QUE DEVIENT LE CINEMA? SAUVE-QUI-PEUT?

Le 27 janvier 2021

Avec la pandémie qui nous occupe on parle beaucoup de fermeture de salles de cinéma et de confinement des cinéphiles. Le 7e art souffre de cette situation, c’est vrai, et il doit s’adapter. L’occasion aussi de rappeler qu’il est en constante évolution depuis sa naissance, qu’il n’est plus celui d’hier et encore moins celui d’avant-hier.


Chacun se souvient sans doute des films qui l’ont marqué dans sa jeunesse et qui ont contribué à faire de lui un cinéphile. À cet égard les Lausannois ont peut-être été des privilégiés avec, dès les années 50, la présence de la Cinémathèque suisse dans la capitale vaudoise, les séances de la Maison du Peuple, puis celles du Cinéma Bio, de l’Aula de Béthusy ou de l’Université. Sans vouloir remonter jusqu’aux frères Lumière, mais pour tenter peut-être de placer un ou deux points de repère temporels, on donnera la parole à un réalisateur (espagnol) bien connu, Pedro Almodóvar, qui, il y a huit ans (il avait alors dépassé la soixantaine), rappelait sa propre découverte du cinéma: «Je suis un gosse de province. Dans le monde dans lequel je vivais alors, les films nous donnaient de la vie. (…) Je n’imagine pas ce qu’aurait été mon existence si j’avais dû être privé de cinéma. Et je ne le dis pas parce que je suis devenu réalisateur: pour mes amis du collège c’était très important aussi, et pour tous ceux-là le cinéma était également quelque chose d’essentiel. Le cinéma c’est la vie, une vie secrète qui encourage, accompagne, conforte et secoue d’émotion le spectateur. Pour moi le pire est d’amputer cette émotion. (…) Le cinéma a cette capacité à être, davantage qu’un bien commercial ou un produit culturel, une substance explosive et vivante, qui remplit les âmes et pas seulement les heures de loisir.»


Almodóvar écrivait ces lignes en 2013. Où en était-on alors? La machine-cinéma tournait bien, le nombre de sorties de films était en hausse, l’industrialisation du 7e art poursuivait son chemin, les canaux de diffusion se multipliaient (certains longs métrages sortaient directement en VOD), mais en même temps la durée de vie des films sur les grands écrans des salles obscures semblait se réduire. La version française de Netflix était déjà lancée, proposant un catalogue de 100'000 longs métrages et séries disponibles en streaming, sur de multiples supports (TV, ordinateurs, tablettes, etc.)
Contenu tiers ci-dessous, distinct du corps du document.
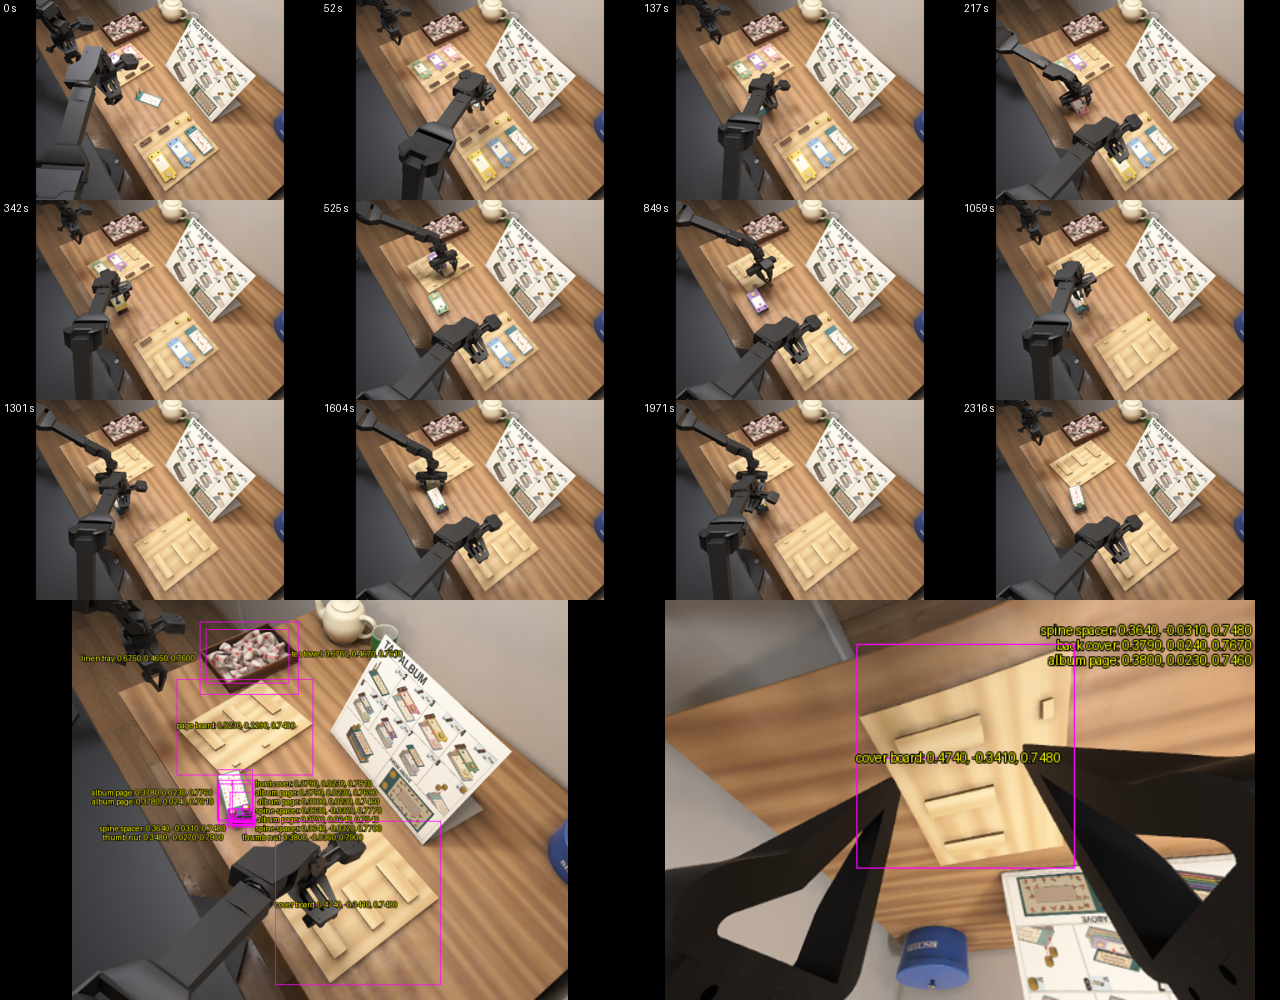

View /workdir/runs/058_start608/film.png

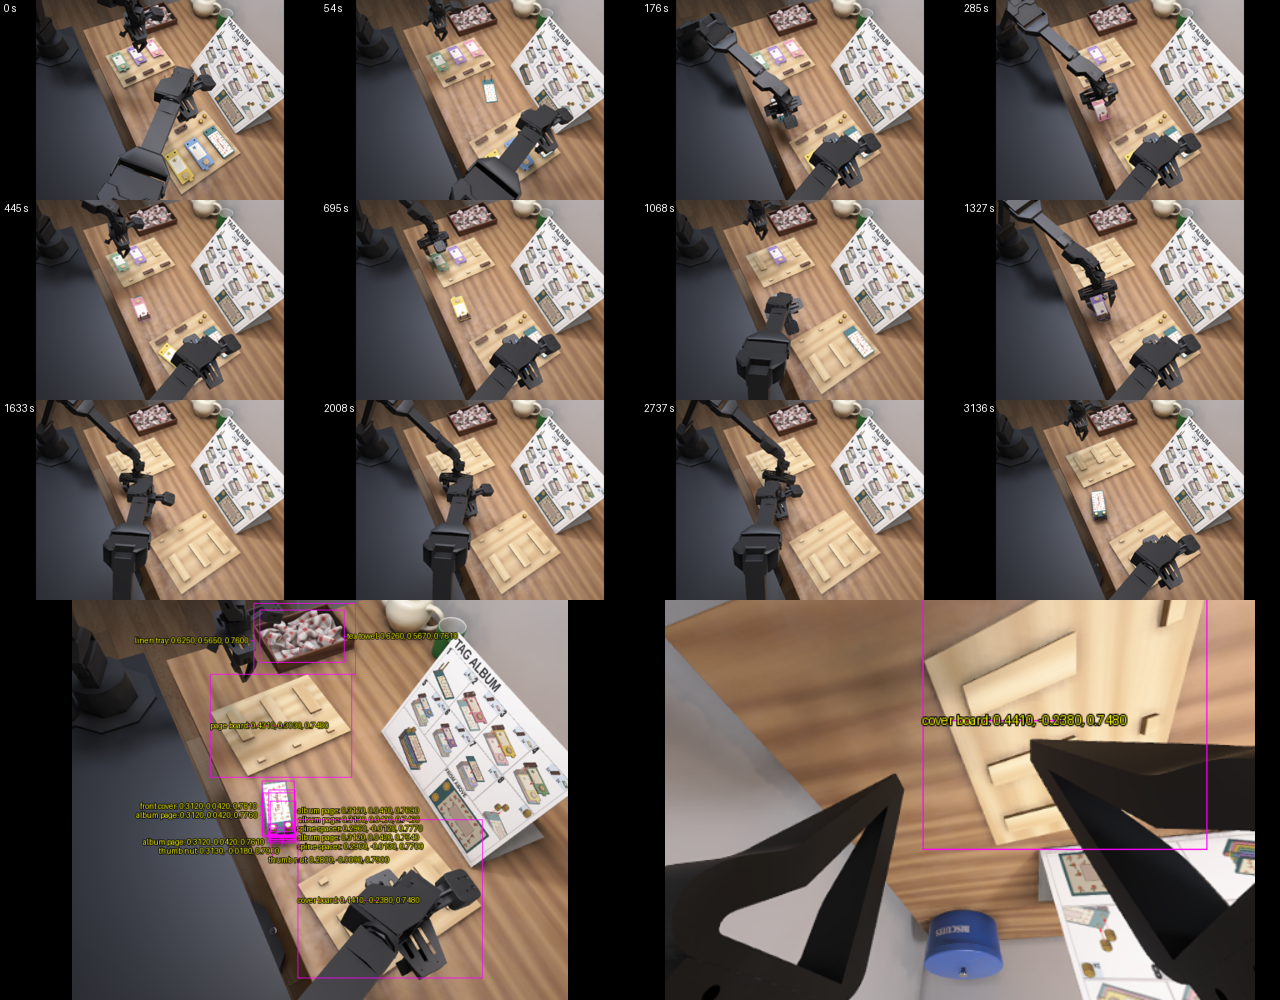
Le cinéma n’était déjà plus celui que décrivait Almodóvar, à savoir «un cinéma qui encourage, accompagne, conforte et secoue». Quant à la critique cinématographique qui, de son côté, s’était exprimée jusque-là par le canal de publications spécialisées, elle voyait son monopole égratigné par l’arrivée sur le marché des «blogs», à la fin des années 80. Le blog était, au départ, le lieu où un spectateur pouvait faire part de ses impressions personnelles, avec l’idée de les partager avec autrui, sans trop se prendre au sérieux. Mais aujourd’hui les choses ont changé et les blogs tendent à se professionnaliser: le «critique» qui s’exprime ainsi sur internet, de par le nombre de «lecteurs» qu’il attire, estime qu’il participe à la destinée des œuvres, y compris sur le plan commercial. Et l’industrie du cinéma le sait aussi, qui livre à certains blogueurs des bandes-annonces et des interviews. Tout spectateur potentiel d’un film peut ainsi consulter commentaires et remarques, gratuitement, sur tous les sites qui en parlent. Plus que la critique traditionnelle, ces sites sont à disposition de tout un chacun, véhiculant des avis (très) personnels et présentant en outre des films «sur mesure».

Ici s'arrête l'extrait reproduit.